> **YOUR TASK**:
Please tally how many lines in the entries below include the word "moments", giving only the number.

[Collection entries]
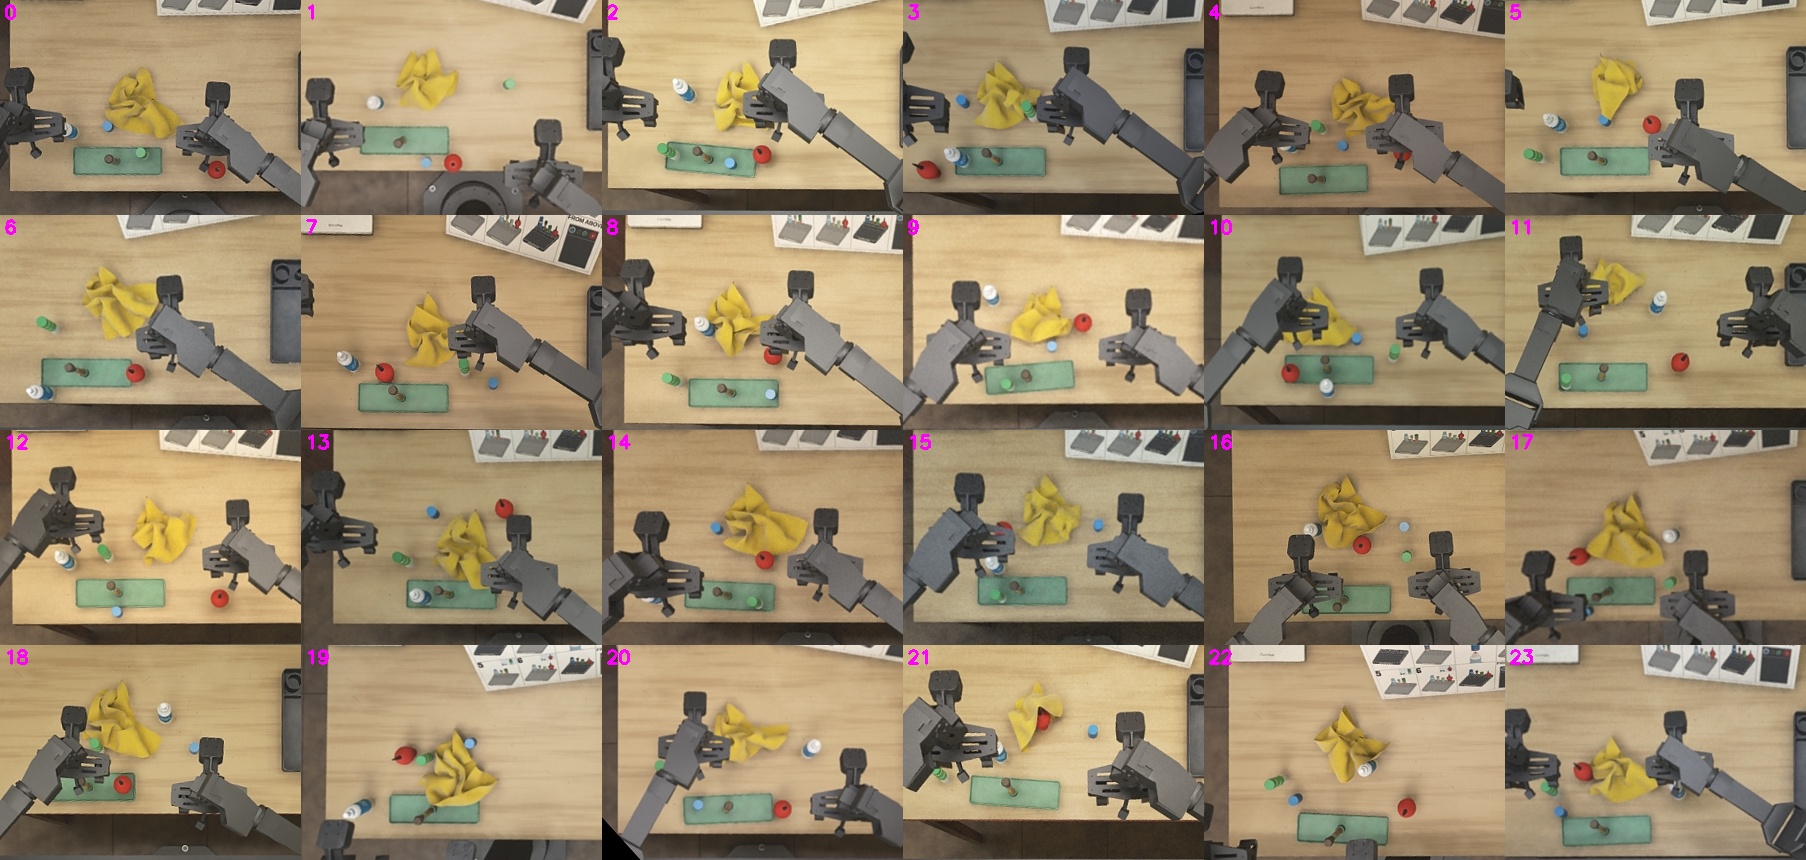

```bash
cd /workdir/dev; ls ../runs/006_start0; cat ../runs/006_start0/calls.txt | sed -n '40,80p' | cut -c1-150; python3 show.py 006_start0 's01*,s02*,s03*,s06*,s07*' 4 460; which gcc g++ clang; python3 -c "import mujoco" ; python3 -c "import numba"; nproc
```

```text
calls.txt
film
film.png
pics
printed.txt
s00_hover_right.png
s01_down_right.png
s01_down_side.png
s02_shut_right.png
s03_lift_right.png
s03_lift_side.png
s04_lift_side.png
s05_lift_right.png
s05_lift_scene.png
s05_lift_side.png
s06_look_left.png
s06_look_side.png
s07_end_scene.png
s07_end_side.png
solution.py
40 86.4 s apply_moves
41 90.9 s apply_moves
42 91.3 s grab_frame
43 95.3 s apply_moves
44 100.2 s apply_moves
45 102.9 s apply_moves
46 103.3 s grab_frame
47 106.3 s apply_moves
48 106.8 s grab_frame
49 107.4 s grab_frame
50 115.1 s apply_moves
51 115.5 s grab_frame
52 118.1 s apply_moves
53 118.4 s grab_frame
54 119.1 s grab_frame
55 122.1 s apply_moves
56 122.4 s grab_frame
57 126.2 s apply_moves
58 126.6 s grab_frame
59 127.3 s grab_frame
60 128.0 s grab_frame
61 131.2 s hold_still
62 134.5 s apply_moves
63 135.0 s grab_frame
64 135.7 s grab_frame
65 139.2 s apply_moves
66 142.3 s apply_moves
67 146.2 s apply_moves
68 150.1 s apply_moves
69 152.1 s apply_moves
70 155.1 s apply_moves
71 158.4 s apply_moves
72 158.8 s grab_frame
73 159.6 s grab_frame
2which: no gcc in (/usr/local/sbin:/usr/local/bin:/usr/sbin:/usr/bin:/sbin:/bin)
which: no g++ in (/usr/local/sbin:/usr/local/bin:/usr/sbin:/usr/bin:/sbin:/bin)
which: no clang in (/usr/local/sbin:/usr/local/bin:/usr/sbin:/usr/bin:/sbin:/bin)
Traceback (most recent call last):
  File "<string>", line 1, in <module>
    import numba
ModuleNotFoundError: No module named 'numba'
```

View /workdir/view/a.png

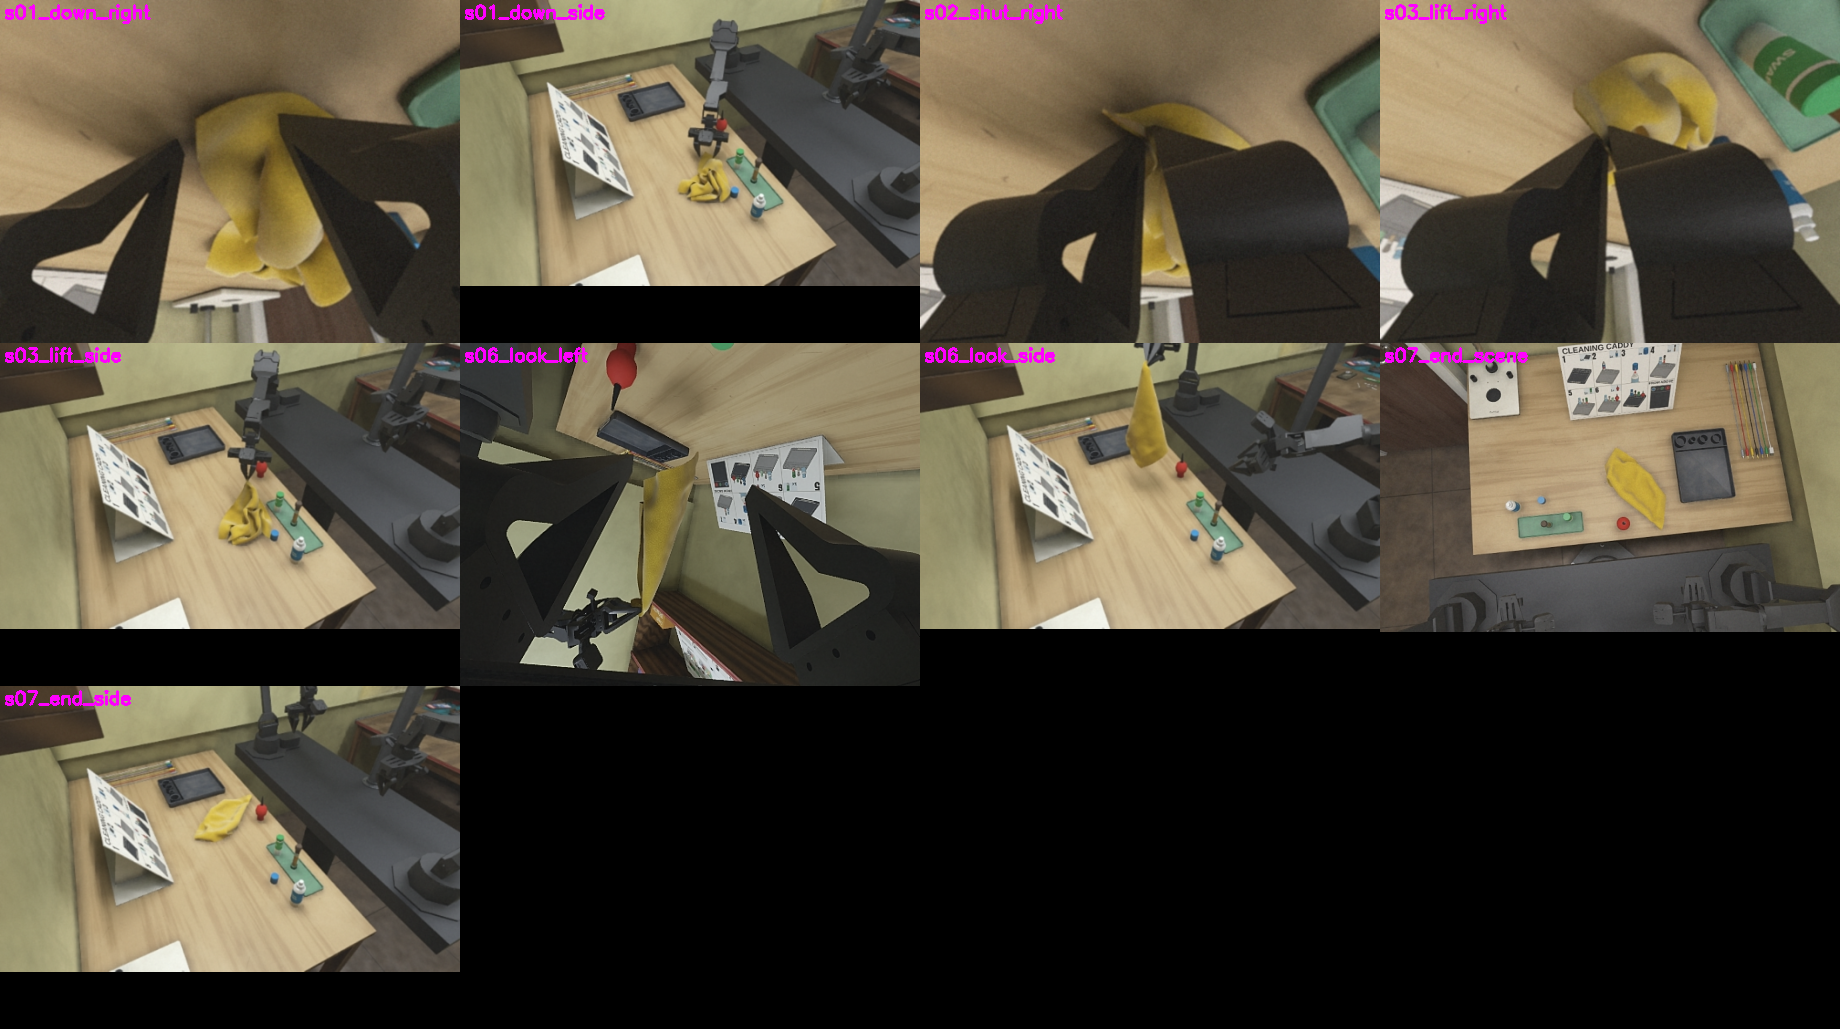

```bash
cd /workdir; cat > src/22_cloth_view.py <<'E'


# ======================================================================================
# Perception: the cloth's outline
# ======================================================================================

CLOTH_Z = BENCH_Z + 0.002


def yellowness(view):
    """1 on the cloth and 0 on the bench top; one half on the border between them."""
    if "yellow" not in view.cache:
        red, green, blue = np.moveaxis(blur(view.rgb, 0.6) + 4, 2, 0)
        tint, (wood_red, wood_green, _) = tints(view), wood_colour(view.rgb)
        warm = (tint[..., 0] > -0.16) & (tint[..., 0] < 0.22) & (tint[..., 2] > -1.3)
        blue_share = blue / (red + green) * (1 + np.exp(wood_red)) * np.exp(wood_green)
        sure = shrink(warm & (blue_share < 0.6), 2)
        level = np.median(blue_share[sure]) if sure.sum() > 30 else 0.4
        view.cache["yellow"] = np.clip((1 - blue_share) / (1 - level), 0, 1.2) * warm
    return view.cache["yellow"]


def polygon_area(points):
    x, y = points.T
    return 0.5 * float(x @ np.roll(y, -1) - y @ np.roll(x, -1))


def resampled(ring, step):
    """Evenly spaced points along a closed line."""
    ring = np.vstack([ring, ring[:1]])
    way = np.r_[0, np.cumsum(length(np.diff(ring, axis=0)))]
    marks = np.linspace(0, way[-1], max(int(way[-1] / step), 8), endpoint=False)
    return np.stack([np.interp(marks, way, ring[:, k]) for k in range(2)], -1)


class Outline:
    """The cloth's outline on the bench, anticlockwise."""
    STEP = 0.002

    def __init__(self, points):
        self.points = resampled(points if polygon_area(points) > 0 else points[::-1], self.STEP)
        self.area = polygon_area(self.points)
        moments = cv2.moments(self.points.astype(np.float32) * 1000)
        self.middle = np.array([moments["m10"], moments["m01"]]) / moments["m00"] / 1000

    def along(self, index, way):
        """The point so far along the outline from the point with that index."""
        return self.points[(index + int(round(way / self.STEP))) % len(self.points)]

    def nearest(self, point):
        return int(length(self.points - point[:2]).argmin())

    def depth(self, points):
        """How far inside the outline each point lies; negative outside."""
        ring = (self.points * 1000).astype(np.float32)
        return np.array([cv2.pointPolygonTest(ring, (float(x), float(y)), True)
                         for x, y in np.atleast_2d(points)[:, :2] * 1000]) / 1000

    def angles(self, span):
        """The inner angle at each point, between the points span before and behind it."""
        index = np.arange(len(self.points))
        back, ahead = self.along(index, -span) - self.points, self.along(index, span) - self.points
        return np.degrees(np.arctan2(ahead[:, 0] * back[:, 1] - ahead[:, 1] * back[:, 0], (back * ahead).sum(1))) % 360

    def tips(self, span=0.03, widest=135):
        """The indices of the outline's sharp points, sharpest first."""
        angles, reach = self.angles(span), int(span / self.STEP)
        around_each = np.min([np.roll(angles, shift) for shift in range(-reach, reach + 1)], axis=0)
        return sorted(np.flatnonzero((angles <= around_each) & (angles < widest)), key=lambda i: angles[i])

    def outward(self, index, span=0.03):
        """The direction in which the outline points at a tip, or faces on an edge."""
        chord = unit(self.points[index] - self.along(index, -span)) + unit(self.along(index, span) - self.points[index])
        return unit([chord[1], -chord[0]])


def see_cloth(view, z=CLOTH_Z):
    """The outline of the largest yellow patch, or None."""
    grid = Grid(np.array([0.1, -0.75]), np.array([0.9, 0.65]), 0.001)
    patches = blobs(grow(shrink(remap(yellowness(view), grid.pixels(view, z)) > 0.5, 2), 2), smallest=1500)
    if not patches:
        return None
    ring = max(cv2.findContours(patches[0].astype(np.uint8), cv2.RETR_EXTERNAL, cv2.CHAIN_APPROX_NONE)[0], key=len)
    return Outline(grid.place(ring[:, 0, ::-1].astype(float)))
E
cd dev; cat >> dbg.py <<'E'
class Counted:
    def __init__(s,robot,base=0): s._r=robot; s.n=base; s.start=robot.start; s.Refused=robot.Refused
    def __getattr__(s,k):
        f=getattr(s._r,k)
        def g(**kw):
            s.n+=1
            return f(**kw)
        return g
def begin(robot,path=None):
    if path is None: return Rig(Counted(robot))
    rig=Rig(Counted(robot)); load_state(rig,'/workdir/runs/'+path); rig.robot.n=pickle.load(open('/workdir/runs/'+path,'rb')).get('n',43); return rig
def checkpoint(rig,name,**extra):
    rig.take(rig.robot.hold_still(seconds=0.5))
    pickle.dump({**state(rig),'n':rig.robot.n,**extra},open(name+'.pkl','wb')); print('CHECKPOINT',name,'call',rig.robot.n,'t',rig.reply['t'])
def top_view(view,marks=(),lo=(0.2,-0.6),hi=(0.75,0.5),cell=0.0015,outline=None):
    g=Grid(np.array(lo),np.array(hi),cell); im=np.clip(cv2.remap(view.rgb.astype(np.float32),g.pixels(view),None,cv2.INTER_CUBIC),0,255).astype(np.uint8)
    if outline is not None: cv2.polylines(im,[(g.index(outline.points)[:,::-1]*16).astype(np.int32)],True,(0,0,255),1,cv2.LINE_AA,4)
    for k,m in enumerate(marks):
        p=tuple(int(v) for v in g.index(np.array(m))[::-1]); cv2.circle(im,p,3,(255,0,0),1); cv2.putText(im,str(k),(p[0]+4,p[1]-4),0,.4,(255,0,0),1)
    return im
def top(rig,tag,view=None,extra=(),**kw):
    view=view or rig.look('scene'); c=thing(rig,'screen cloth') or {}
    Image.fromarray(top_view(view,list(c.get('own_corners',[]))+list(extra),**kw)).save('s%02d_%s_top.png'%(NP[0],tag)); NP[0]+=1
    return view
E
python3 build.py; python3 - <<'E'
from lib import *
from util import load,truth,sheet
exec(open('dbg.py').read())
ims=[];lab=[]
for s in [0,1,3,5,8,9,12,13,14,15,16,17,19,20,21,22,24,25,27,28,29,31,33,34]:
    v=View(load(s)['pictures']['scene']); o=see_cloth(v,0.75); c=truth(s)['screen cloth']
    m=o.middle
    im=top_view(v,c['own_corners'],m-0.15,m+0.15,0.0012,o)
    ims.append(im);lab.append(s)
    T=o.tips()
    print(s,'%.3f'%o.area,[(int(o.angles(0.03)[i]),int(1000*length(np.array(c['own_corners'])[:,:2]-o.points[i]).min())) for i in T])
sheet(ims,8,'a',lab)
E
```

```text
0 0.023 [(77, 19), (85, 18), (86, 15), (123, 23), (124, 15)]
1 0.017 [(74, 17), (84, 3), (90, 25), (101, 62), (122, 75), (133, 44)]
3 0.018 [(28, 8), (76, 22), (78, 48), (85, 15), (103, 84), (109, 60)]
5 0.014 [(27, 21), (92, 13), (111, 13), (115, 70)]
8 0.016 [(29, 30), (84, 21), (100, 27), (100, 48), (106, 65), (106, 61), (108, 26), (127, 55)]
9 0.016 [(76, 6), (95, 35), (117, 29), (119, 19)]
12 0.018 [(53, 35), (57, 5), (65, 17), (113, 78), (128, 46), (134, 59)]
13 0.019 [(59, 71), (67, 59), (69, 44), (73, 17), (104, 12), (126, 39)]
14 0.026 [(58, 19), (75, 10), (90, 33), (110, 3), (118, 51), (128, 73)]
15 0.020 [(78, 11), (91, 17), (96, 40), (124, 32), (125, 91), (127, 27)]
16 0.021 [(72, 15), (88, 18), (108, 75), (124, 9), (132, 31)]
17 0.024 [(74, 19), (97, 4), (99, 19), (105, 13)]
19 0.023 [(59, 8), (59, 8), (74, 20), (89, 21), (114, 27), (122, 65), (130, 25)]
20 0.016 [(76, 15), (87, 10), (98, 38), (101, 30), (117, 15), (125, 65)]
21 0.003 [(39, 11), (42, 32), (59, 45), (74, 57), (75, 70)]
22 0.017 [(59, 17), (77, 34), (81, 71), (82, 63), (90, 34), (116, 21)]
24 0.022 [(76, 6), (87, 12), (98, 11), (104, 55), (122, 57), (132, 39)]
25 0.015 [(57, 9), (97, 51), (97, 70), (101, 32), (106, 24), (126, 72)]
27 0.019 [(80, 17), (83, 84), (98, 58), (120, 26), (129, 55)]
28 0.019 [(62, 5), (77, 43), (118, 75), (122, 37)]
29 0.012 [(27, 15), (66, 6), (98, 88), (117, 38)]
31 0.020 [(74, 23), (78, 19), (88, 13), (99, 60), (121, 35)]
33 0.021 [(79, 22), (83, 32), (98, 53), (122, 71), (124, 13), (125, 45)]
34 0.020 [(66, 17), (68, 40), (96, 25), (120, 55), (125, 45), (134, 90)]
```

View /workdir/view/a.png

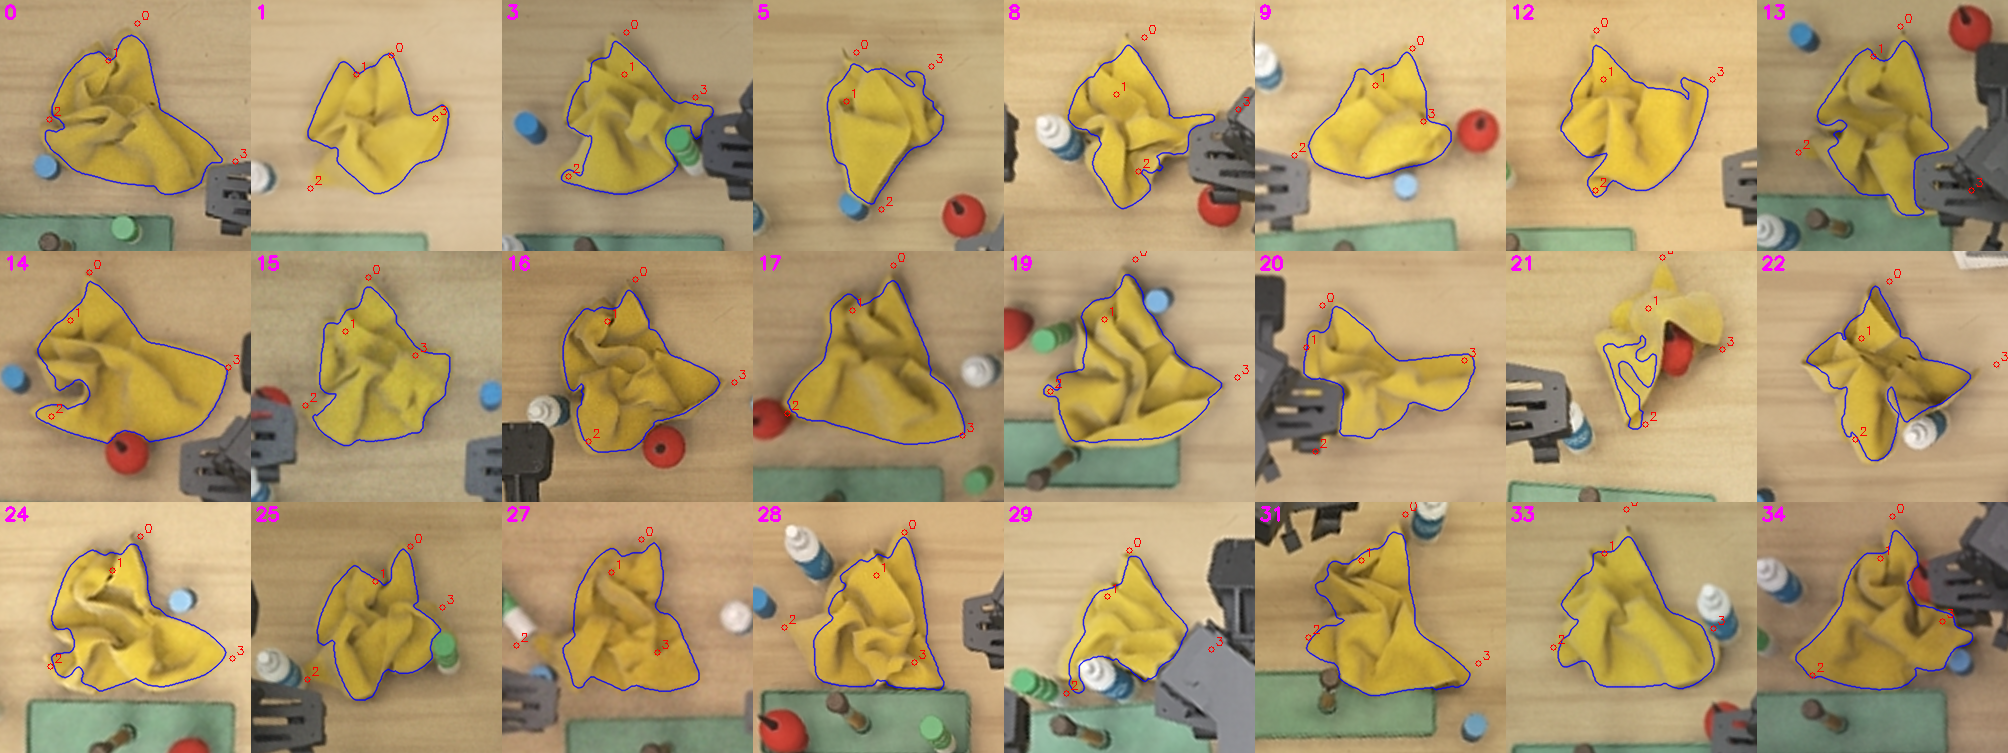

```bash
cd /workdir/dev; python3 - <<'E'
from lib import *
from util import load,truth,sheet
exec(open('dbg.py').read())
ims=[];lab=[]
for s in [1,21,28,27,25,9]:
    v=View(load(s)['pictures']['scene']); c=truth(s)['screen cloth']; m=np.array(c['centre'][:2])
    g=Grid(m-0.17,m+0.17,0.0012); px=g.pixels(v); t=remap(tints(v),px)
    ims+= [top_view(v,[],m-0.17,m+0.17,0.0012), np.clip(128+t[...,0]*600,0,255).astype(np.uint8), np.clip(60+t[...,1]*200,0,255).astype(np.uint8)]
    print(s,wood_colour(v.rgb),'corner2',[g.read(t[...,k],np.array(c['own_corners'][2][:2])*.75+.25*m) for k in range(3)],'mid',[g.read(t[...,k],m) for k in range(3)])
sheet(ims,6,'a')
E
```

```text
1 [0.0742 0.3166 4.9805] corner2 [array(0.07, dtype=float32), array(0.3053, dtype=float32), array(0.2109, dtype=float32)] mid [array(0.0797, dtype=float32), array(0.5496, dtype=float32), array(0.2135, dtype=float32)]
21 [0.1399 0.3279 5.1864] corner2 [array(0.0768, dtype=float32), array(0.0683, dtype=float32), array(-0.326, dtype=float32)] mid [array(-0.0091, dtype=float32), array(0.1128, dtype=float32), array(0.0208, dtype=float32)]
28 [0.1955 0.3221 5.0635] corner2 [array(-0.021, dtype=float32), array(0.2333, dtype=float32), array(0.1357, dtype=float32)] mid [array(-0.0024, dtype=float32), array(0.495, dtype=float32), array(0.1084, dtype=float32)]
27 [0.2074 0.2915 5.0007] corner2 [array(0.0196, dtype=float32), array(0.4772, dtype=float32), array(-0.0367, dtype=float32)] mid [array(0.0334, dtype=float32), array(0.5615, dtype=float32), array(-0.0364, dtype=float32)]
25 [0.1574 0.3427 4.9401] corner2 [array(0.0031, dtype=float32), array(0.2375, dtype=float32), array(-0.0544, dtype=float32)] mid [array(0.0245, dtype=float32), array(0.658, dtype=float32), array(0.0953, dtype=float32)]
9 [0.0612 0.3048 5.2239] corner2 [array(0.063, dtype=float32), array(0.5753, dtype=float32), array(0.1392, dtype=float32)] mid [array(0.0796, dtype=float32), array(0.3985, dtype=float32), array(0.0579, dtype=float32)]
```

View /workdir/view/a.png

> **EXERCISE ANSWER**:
2